A thing's whole nature governs everything about it for the trivial reason that it includes everything about it; but since we never know everything about anything that is empirically actual (like ourselves), and in our own case have the extraordinary difficulties of knowledge already mentioned, we will not foolishly try to treat our "nature," with its decently limited predictiveness, as an absolutely predictive "essence."[6] If there are necessary implications of our conception of a thing's nature, the necessity will belong to our thinking, not to the thing we are thinking about.
Nature-as-such is all that really is, the totality of whatnesses, which we must conceive to possess some sort of internal structure or "system" of real and logical compossibility.
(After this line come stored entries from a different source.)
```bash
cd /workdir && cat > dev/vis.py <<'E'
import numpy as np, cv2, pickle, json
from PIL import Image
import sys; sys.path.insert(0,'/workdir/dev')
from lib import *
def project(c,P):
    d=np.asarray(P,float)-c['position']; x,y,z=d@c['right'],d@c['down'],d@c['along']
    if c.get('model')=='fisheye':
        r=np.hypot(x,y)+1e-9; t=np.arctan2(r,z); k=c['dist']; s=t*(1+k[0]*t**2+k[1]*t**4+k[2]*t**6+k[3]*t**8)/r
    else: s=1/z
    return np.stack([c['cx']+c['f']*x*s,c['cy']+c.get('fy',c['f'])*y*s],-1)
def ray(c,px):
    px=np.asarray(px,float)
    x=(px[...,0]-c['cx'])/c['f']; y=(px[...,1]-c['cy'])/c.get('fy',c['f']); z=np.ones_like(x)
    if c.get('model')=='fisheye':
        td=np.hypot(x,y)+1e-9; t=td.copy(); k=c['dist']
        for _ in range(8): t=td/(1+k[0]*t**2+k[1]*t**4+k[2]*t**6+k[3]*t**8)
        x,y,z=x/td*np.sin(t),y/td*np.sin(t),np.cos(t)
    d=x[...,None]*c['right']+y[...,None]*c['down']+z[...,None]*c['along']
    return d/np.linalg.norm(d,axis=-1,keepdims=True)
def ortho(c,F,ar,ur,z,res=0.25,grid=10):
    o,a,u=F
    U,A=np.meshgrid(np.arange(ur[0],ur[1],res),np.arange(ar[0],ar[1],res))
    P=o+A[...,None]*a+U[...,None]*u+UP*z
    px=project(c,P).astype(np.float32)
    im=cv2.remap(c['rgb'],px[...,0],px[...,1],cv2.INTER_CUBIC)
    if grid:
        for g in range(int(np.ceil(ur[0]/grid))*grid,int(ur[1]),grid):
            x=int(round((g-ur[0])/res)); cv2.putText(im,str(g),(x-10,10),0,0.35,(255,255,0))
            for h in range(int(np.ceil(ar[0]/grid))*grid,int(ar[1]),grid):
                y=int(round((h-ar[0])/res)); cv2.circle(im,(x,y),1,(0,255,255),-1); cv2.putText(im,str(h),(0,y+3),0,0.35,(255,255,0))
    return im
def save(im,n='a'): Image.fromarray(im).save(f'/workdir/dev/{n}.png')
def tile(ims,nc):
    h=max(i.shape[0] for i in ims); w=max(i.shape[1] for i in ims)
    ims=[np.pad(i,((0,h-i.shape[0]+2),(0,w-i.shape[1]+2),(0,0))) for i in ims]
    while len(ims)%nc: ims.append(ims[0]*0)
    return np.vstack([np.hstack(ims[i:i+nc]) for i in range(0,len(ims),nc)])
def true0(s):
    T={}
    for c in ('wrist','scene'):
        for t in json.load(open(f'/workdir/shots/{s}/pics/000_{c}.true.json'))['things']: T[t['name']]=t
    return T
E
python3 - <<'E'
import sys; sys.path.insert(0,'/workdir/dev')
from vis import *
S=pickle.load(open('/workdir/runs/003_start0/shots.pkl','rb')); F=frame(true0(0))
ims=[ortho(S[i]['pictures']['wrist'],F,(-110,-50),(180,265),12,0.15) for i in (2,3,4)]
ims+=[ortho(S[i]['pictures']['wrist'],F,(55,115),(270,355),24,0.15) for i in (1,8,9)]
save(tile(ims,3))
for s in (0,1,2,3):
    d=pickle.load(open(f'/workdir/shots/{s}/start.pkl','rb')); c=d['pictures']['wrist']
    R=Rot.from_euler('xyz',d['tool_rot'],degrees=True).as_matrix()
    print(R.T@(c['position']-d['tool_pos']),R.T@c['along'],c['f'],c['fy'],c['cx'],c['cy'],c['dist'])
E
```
We did not, of course, demolish the prospect of human form in our opening arguments. Much can be seen in ourselves, without everything being seen; much can be said about us, despite the absence of a clinching judgment; and our living cannot but realize our form, even if we are continually changing it. (Still, the significance of our form's hidden aspects is never measurable.) But granting the possibility of doing anthropology, what does it matter, anyway, what we say about the form of humanity? What is at stake? Let us review the ways in which we line ourselves up in relation to what, if anything, we believe to be the form of humanity--what molecular structures are formed when the atoms of what we mean join with the atom of what we think we are.
(a) Endowment
We encounter our "nature" as an already-given involuntary factor in our lives, an origin not subject to shaping by us. Even if we think of human "nature" as pure creativity or an open site of radical transformations, we take that embroilment in novelty to be the involuntary horizon of our lives. The involuntary is also the inalienable. When we can say "We enter the world as the kind of being that is A, B, and C," our identity is secure in those respects.
We feel, in always finding ourselves with our "nature," that we have received it, and we readily speak of what we have received as an endowment--but this is not so small a step, because with endowments there is the issue of conservation and prudent use vs. wasting, and even a question of appropriate gratitude and respect for the endowing source. An endowment becomes the matter, the about-which, of piety. So far as the pre-givenness of our "nature" goes, what counts is that the fundamental order of our lives is really settled in some way, and settled, one might say, all the way down, not open to significant questioning; we know that not this but other matters are to be determined by our thought and action, and so we can more easily decide how to point our attention. We also have a genealogical sense of who we are.
For some purposes, we trace our endowment on the slope of what comes "naturally," that is, easily, to us--the fact that it is much easier to walk on our feet than our hands reads as a sign of what is natural to humans in the matter of locomotion--while for other purposes we look to what is difficult (wisdom, courage, or even walking on our hands, or even celibacy) as most fully revealing of our given potential. Clearly, what we recognize as our endowed potential depends on what we want to do and how we are able to harmonize our efforts.
(b) Consistency
For more direct and active self-orienting, our "nature" amounts to whatever we can make evident about ourselves and reliably refer to when we have to include ourselves in our calculations. The surgeon knows the anatomical part of our nature; the industrial psychologist knows how we are likely to behave under a given set of working conditions; the theater director can predict how we will react to stimuli from the stage; more deeply and indefinitely, everyone knows (up to a point) what everyone is like, for everyday purposes. Human "nature" is what we can hold on to like a guide-rope or an anchor-chain. It is the consistency of our life, what we can generally expect to be possible or impossible, connected or unconnected, easy as "with the grain" or hard as against it. (From the stress on the fixed comes the equation of "nature" with "law," and from the stress on the tangible comes the use of "nature" to mean physical nature.)
Consistency is more objective than endowment, often observable and measurable. But it is also changeable, if we can figure out how to change it, whereas endowment is in principle what cannot be changed.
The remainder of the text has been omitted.